Roscoe scrambled for safety as they leaped out of their chairs and charged across the room.

“Whoa! Slow down!” Freddie recovered herself first. “We're in the wrong business to be ambulance chasers.”

“It's stopped in front of Coffers Court.” Macho reached the High Street first and reported back to them as they came panting up to join him.

“Maybe Rhylla has finally snapped and murdered that kid,” Freddie suggested. Macho threw her an impatient look before turning and leading the way along the High Street. They hurried towards Coffers Court, where a small cluster

of onlookers had already materialized on the pavement outside. There was a buzz of excited speculation, fragments of which met their ears.

“Throat cut ear to ear ...”

“No, burglary and they bludgeoned ...”

“Gas fire exploded. Lucky the whole place didn't go up ...”

The rumour factory was working well, Lorinda realized, but hard facts did not appear to be available.

“Isn't it awful?” Jennifer Lane greeted them.

“What happened?” Freddie asked.

“We're not quite sure yet.” Jennifer watched avidly as one of the medics carried a stretcher in. “But something serious.”

“Used to be a nice quiet village,” someone muttered behind them. “Before
that
lot moved in.”

“There's gratitude for you,” Freddie observed, adding unfairly, “This place was a dead-and-alive hole before we moved in.”

“Now dead is winning,” the voice hit back.

“Who's ... hurt?” Lorinda intervened, trying to recall Freddie to decorum. This was not the time to antagonize the villagers.

“Has Gemma been taken ill again?” Gemma had never really looked quite well since her mysterious gastric upset. Lorinda stepped back and scanned the windows, but the curtains defeated her. In the absence of a light in Gemma's living room, nothing of the inside could be seen.

To her embarrassment, the curtain was pulled back abruptly and Gemma was staring out at her over the window box. She said something Lorinda could not hear and Karla appeared in the window beside her. Gemma battled briefly to open the window. Karla gesticulated frantically and puzzlingly over Gemma's shoulder.

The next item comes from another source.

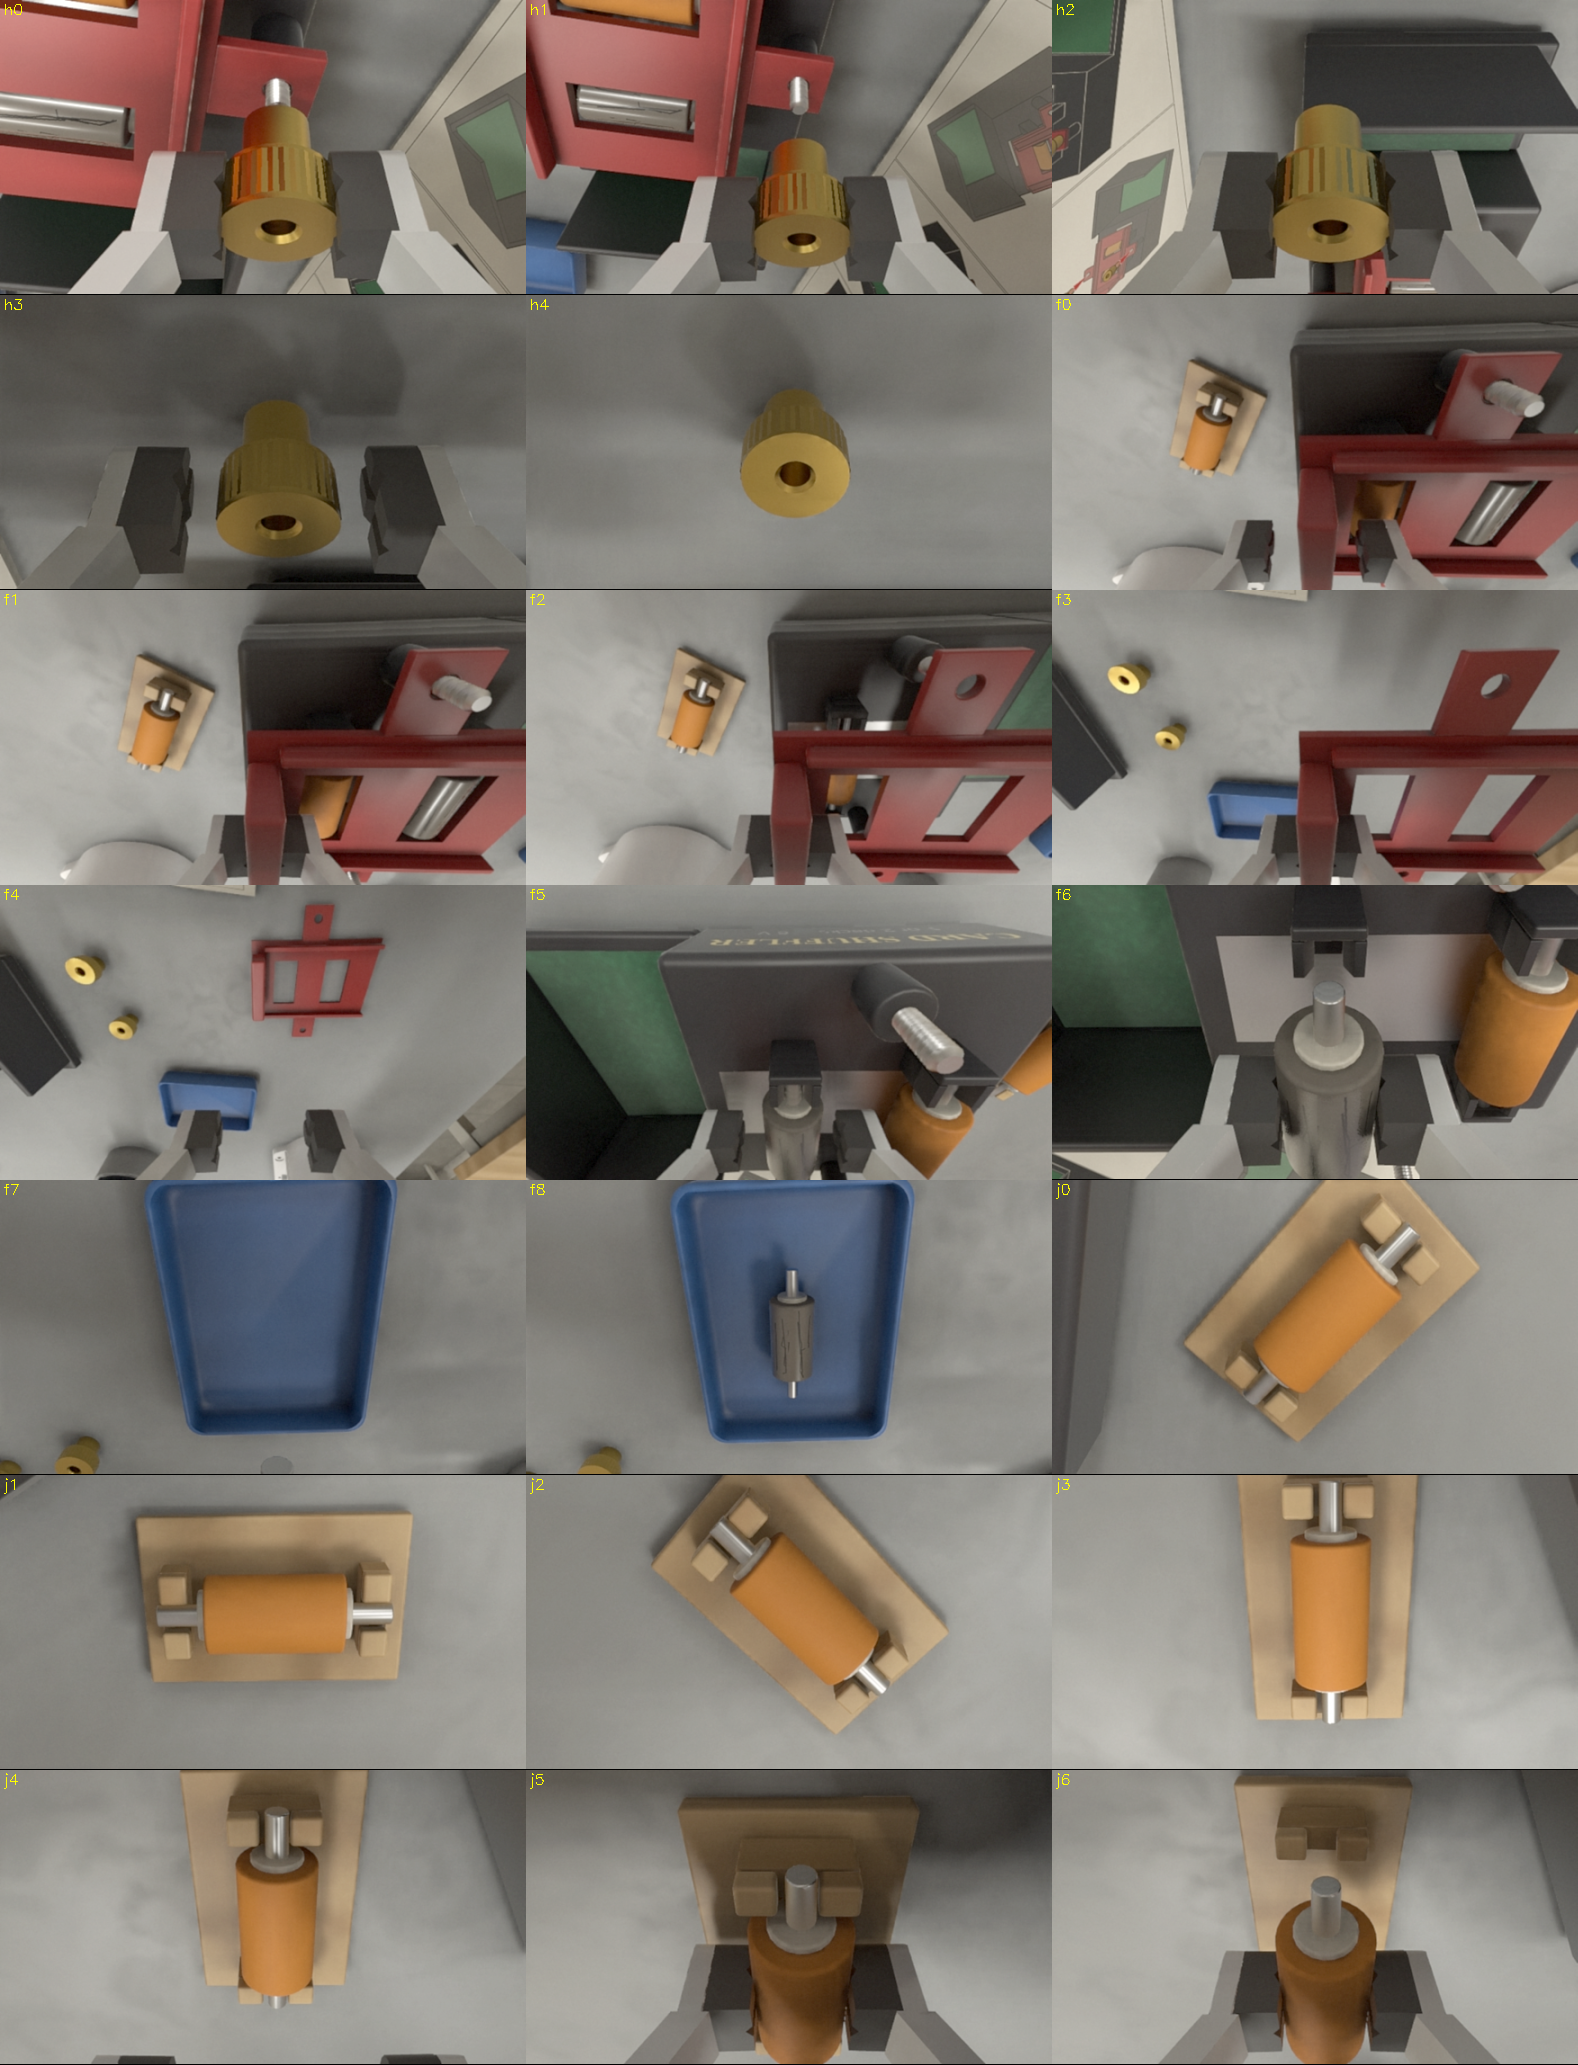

“What's going on?” Gemma won and leaned out of the window. “Can you see? They won't let us out into the foyer.” From somewhere behind her, there came the sound of sobbing.

“Listen, don't let them shove you around like that!” Karla said, shoving Gemma aside to take her place at the open window. “Come in here with us. Tell them you're visiting Gemma. And take a good look at what's going on as you come through the hall.”

It sounded worth a try. Macho was already shouldering his way through the crowd. Lorinda and Freddie fell in behind him. After a momentary hesitation, Jennifer Lane followed them. You couldn't blame her for trying, either.

The paramedic just inside the door was not happy about allowing them through, but realized his authority did not extend to barring visitors to residents, especially as Gemma was standing in her open doorway beckoning them on.

Macho stood back and gallantly waved the women ahead of him, thus ensuring that he had more time to take in the situation. In her brief glimpse, Lorinda saw that two of the medical team were standing at the opened doors of the lift, leaning into it and looking down. The stretcher-bearers, led by an anxious Gordie wringing his hands, were being ushered to the stairs leading down to his quarters, the box-rooms – and the bottom of the lift shaft.

Gemma let them into her flat, even Jennifer, then tried to bar the way to Macho. “I'm sorry,” she said, “but this is a private – Oh!”

“That's right,” Freddie turned back. “You
do
know him. Macho's just changing his image.”

“Oh, of course, I'm sorry. Forgive me.” Thoroughly flustered, Gemma closed the door behind them and leaned against it, still staring incredulously at Macho. “Uuuh, it's very effective.”